Magellan tells you a lot of very useful information. Some you perhaps don't want to know. Such as an average temperature on morning pre-ride of 32 degrees....
 
 
Saturday night, 11pm, and we are sitting in a carpark. Not the plan. But after an earthquake in Canada, Hawaii went on Tsunami alert and we were evacuated from our accomodation at 9pm. We loading up the rental car with gear and bikes and headed for higher ground. A bizzare and surreal experience and not the ideal race prep as we finally got to bed at 2am ahead of our 9am start. Olly still managed to win an age-group world title and beat me home so won't be using this as an excuse!
 
 
Race morning and the swim was pretty rough. I was prepared for a duathlon, so post tsunami it was almost a surprise we swam. Some unsettled water movements made for a very testing swim which really showed the strongest swimmers. Case in point Javier Gomez who made the other pro's look like rookies coming out in 19min while no one else broke 20 (including numerous ITU pro's). Phenomenal.
 

 Midpoint of the swim and I emerge amongst a few pro women and some faster age-groupers having already caught us. Not quite going to plan, but then again it wasn't a normal day!

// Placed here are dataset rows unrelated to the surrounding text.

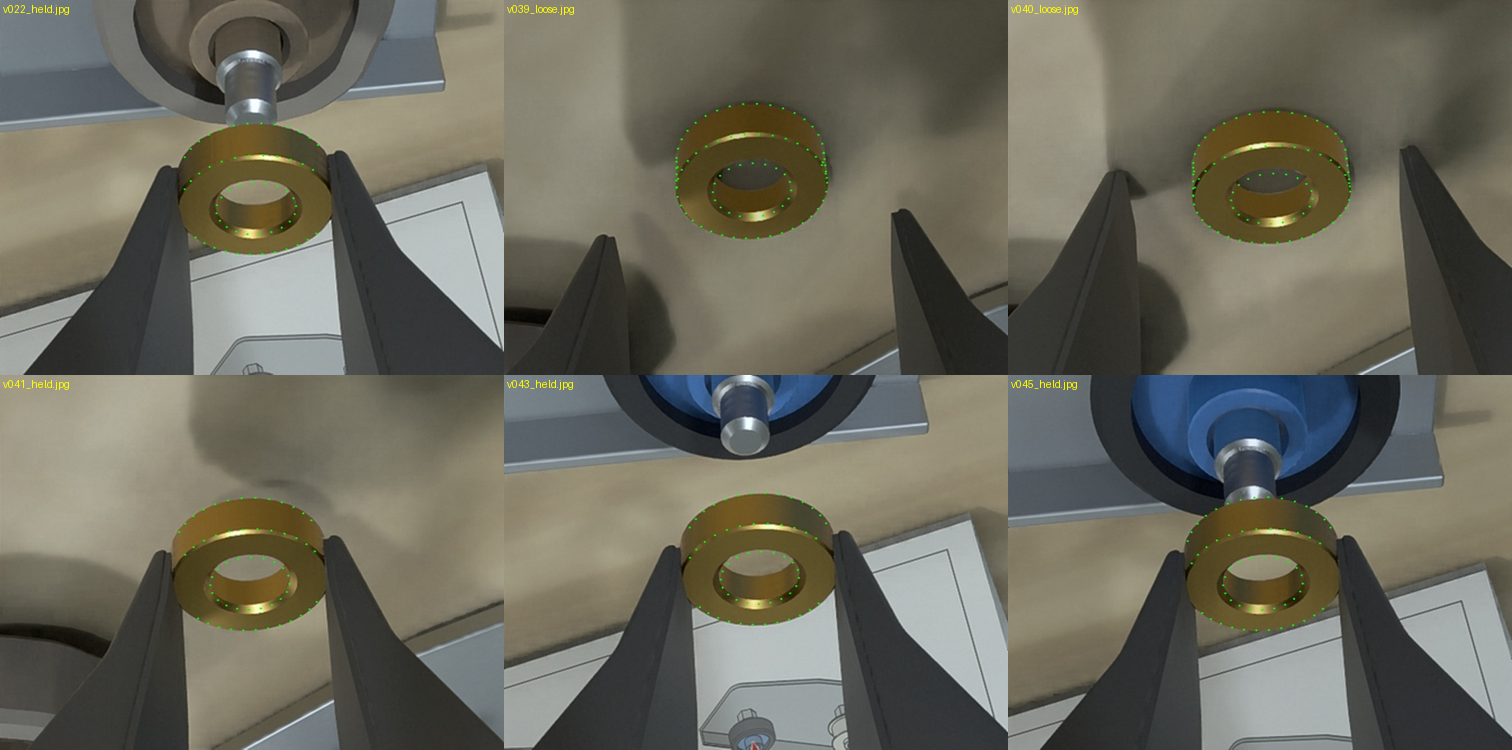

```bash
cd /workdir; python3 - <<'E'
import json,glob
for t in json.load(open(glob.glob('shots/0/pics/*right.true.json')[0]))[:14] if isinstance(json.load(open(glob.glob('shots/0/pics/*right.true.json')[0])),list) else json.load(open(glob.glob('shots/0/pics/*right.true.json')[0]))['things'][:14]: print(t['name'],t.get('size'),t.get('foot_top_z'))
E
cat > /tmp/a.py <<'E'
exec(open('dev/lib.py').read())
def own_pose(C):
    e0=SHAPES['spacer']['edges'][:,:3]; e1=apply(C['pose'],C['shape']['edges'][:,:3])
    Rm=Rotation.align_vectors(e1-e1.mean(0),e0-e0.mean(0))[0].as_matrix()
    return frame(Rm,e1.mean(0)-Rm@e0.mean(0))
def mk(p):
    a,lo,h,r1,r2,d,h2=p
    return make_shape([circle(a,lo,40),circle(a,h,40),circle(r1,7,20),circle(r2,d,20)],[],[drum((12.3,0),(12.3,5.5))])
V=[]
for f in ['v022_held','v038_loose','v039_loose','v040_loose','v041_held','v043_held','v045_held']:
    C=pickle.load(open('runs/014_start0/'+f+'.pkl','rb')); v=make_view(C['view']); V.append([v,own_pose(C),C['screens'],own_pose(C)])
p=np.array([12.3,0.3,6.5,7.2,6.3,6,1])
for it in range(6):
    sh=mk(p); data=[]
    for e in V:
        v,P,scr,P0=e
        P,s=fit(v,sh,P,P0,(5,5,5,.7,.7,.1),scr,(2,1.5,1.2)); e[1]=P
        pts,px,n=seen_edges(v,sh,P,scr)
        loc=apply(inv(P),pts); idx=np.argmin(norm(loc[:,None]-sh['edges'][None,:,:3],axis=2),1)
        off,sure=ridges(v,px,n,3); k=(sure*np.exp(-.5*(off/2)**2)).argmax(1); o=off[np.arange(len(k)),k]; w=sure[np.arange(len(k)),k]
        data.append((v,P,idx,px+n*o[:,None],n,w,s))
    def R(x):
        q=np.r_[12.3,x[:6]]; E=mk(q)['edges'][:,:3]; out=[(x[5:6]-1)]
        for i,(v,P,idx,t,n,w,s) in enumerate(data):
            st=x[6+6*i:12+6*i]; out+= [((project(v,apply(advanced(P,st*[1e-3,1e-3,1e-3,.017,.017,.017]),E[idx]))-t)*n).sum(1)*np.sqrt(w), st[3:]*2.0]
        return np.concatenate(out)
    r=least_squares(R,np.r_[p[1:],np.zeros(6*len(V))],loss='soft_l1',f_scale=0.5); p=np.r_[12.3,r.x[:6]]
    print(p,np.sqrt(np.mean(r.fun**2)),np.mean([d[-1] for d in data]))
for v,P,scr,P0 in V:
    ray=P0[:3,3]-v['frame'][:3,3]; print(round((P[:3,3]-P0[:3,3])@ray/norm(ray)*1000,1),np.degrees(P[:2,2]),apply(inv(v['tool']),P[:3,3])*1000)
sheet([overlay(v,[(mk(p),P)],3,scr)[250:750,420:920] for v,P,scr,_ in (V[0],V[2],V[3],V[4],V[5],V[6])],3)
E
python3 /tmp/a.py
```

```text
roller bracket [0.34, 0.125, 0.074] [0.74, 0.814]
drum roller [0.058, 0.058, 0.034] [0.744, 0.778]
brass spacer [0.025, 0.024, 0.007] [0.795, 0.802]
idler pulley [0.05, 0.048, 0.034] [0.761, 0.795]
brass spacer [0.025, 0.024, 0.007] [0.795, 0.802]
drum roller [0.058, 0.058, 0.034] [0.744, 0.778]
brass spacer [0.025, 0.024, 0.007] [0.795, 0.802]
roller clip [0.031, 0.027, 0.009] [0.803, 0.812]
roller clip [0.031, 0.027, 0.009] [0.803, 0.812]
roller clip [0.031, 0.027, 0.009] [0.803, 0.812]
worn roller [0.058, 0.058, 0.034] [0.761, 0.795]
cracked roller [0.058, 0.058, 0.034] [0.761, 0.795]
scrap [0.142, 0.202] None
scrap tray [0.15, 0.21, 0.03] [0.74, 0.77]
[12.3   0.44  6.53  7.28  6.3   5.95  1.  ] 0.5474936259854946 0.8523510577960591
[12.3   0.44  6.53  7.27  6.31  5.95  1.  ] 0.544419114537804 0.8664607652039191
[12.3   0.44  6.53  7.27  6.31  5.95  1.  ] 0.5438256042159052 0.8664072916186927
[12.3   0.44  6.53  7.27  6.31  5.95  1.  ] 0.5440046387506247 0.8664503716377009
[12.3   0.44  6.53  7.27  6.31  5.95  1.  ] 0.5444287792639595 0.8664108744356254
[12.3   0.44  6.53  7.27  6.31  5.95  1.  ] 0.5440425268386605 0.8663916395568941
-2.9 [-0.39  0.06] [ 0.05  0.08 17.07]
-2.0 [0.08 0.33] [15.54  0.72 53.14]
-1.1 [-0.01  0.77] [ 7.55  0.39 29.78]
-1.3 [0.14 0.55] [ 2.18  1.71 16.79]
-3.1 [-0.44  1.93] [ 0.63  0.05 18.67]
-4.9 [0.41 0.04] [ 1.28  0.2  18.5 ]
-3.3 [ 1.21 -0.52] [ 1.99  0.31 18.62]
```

Early in the bike, digging deep, and hoping that my "race legs" will re-appear any moment soon!


Last 500m and in typical XTERRA style they throw a deep sand beach at you. Kahuna, Janet and the rest of Team Unlimited could be accused of many things..... but making it easy isn't one of them. Theres a reason the medal you are given at the finish line reads "survivor"
 

1 comment:

Anonymous said...

actually stalked you using the athlete tracker when i saw your name on the start list haha. i am hoping to go next year, bike looked pretty tough though!
well done, amen on the "not result but performance" thing, finding this very difficult to explain to friends since itu worlds in auckland where i had a shitty day.